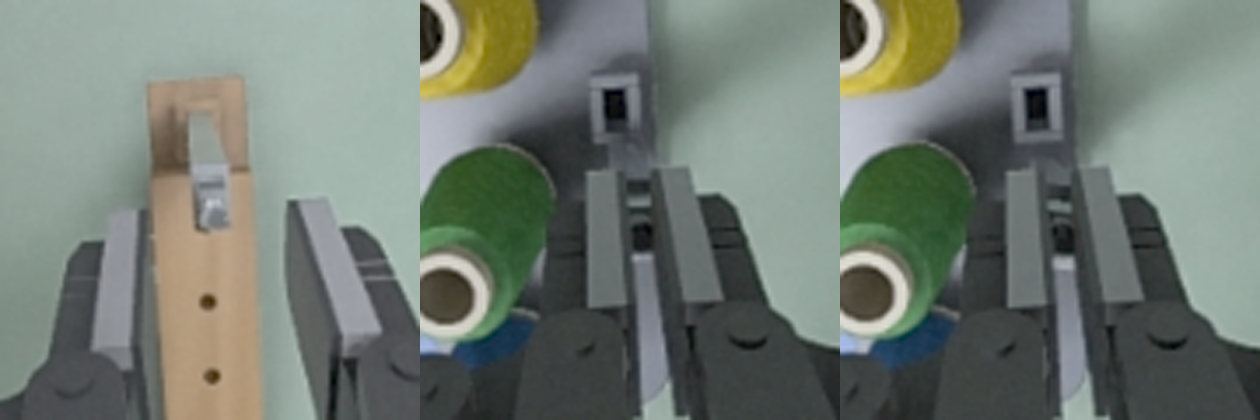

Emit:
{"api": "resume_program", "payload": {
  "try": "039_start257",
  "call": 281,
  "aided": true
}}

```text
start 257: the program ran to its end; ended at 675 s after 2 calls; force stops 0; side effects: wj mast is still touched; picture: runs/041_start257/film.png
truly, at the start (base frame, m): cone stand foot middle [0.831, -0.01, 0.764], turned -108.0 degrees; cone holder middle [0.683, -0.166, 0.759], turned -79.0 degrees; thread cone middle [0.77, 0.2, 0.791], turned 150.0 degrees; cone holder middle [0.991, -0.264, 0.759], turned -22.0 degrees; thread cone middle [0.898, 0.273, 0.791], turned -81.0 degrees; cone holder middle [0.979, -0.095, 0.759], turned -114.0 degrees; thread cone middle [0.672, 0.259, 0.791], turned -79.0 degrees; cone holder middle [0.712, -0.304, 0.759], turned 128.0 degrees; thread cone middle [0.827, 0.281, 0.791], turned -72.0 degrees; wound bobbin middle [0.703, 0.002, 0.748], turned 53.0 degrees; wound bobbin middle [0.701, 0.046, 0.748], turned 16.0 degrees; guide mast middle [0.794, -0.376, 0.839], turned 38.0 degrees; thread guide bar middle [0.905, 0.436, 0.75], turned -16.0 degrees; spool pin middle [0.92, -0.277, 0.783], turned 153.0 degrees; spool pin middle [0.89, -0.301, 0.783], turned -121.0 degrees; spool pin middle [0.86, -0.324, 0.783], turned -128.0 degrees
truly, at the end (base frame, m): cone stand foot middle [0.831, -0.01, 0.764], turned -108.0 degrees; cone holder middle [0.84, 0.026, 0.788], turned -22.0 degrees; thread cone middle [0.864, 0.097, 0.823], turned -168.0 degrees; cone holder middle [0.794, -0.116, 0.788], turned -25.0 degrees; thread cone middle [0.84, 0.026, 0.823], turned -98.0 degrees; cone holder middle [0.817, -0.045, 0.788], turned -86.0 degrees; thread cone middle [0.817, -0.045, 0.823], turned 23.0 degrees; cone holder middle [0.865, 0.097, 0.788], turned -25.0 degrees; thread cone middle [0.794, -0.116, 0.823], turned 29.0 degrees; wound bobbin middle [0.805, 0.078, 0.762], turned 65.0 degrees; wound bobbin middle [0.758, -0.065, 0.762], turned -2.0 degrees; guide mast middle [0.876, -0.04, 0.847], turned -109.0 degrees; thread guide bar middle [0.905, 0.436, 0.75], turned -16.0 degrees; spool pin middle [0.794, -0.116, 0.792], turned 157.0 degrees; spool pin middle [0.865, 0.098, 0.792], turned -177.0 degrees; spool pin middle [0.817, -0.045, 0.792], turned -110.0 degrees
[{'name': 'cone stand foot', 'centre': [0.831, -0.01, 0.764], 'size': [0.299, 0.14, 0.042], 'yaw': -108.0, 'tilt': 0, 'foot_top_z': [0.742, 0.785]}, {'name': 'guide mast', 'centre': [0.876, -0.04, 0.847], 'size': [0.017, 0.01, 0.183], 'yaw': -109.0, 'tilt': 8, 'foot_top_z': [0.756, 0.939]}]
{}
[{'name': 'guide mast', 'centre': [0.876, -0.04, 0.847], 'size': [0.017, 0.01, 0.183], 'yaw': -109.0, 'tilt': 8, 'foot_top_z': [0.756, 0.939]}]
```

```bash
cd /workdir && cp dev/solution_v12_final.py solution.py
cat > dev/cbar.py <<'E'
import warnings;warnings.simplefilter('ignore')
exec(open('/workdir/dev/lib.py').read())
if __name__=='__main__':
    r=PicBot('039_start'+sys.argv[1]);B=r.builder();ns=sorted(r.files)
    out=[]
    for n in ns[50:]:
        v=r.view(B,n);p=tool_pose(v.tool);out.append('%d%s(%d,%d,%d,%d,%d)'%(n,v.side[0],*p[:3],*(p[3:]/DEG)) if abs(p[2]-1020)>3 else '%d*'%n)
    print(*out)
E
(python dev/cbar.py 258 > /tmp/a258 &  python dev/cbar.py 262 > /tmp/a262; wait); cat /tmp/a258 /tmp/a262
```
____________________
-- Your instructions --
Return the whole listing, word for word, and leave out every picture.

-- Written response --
Emit:
{"api": "resume_program", "payload": {
  "try": "039_start257",
  "call": 281,
  "aided": true
}}

```text
start 257: the program ran to its end; ended at 675 s after 2 calls; force stops 0; side effects: wj mast is still touched; picture: runs/041_start257/film.png
truly, at the start (base frame, m): cone stand foot middle [0.831, -0.01, 0.764], turned -108.0 degrees; cone holder middle [0.683, -0.166, 0.759], turned -79.0 degrees; thread cone middle [0.77, 0.2, 0.791], turned 150.0 degrees; cone holder middle [0.991, -0.264, 0.759], turned -22.0 degrees; thread cone middle [0.898, 0.273, 0.791], turned -81.0 degrees; cone holder middle [0.979, -0.095, 0.759], turned -114.0 degrees; thread cone middle [0.672, 0.259, 0.791], turned -79.0 degrees; cone holder middle [0.712, -0.304, 0.759], turned 128.0 degrees; thread cone middle [0.827, 0.281, 0.791], turned -72.0 degrees; wound bobbin middle [0.703, 0.002, 0.748], turned 53.0 degrees; wound bobbin middle [0.701, 0.046, 0.748], turned 16.0 degrees; guide mast middle [0.794, -0.376, 0.839], turned 38.0 degrees; thread guide bar middle [0.905, 0.436, 0.75], turned -16.0 degrees; spool pin middle [0.92, -0.277, 0.783], turned 153.0 degrees; spool pin middle [0.89, -0.301, 0.783], turned -121.0 degrees; spool pin middle [0.86, -0.324, 0.783], turned -128.0 degrees
truly, at the end (base frame, m): cone stand foot middle [0.831, -0.01, 0.764], turned -108.0 degrees; cone holder middle [0.84, 0.026, 0.788], turned -22.0 degrees; thread cone middle [0.864, 0.097, 0.823], turned -168.0 degrees; cone holder middle [0.794, -0.116, 0.788], turned -25.0 degrees; thread cone middle [0.84, 0.026, 0.823], turned -98.0 degrees; cone holder middle [0.817, -0.045, 0.788], turned -86.0 degrees; thread cone middle [0.817, -0.045, 0.823], turned 23.0 degrees; cone holder middle [0.865, 0.097, 0.788], turned -25.0 degrees; thread cone middle [0.794, -0.116, 0.823], turned 29.0 degrees; wound bobbin middle [0.805, 0.078, 0.762], turned 65.0 degrees; wound bobbin middle [0.758, -0.065, 0.762], turned -2.0 degrees; guide mast middle [0.876, -0.04, 0.847], turned -109.0 degrees; thread guide bar middle [0.905, 0.436, 0.75], turned -16.0 degrees; spool pin middle [0.794, -0.116, 0.792], turned 157.0 degrees; spool pin middle [0.865, 0.098, 0.792], turned -177.0 degrees; spool pin middle [0.817, -0.045, 0.792], turned -110.0 degrees
[{'name': 'cone stand foot', 'centre': [0.831, -0.01, 0.764], 'size': [0.299, 0.14, 0.042], 'yaw': -108.0, 'tilt': 0, 'foot_top_z': [0.742, 0.785]}, {'name': 'guide mast', 'centre': [0.876, -0.04, 0.847], 'size': [0.017, 0.01, 0.183], 'yaw': -109.0, 'tilt': 8, 'foot_top_z': [0.756, 0.939]}]
{}
[{'name': 'guide mast', 'centre': [0.876, -0.04, 0.847], 'size': [0.017, 0.01, 0.183], 'yaw': -109.0, 'tilt': 8, 'foot_top_z': [0.756, 0.939]}]
```

```bash
cd /workdir && cp dev/solution_v12_final.py solution.py
cat > dev/cbar.py <<'E'
import warnings;warnings.simplefilter('ignore')
exec(open('/workdir/dev/lib.py').read())
if __name__=='__main__':
    r=PicBot('039_start'+sys.argv[1]);B=r.builder();ns=sorted(r.files)
    out=[]
    for n in ns[50:]:
        v=r.view(B,n);p=tool_pose(v.tool);out.append('%d%s(%d,%d,%d,%d,%d)'%(n,v.side[0],*p[:3],*(p[3:]/DEG)) if abs(p[2]-1020)>3 else '%d*'%n)
    print(*out)
E
(python dev/cbar.py 258 > /tmp/a258 &  python dev/cbar.py 262 > /tmp/a262; wait); cat /tmp/a258 /tmp/a262
```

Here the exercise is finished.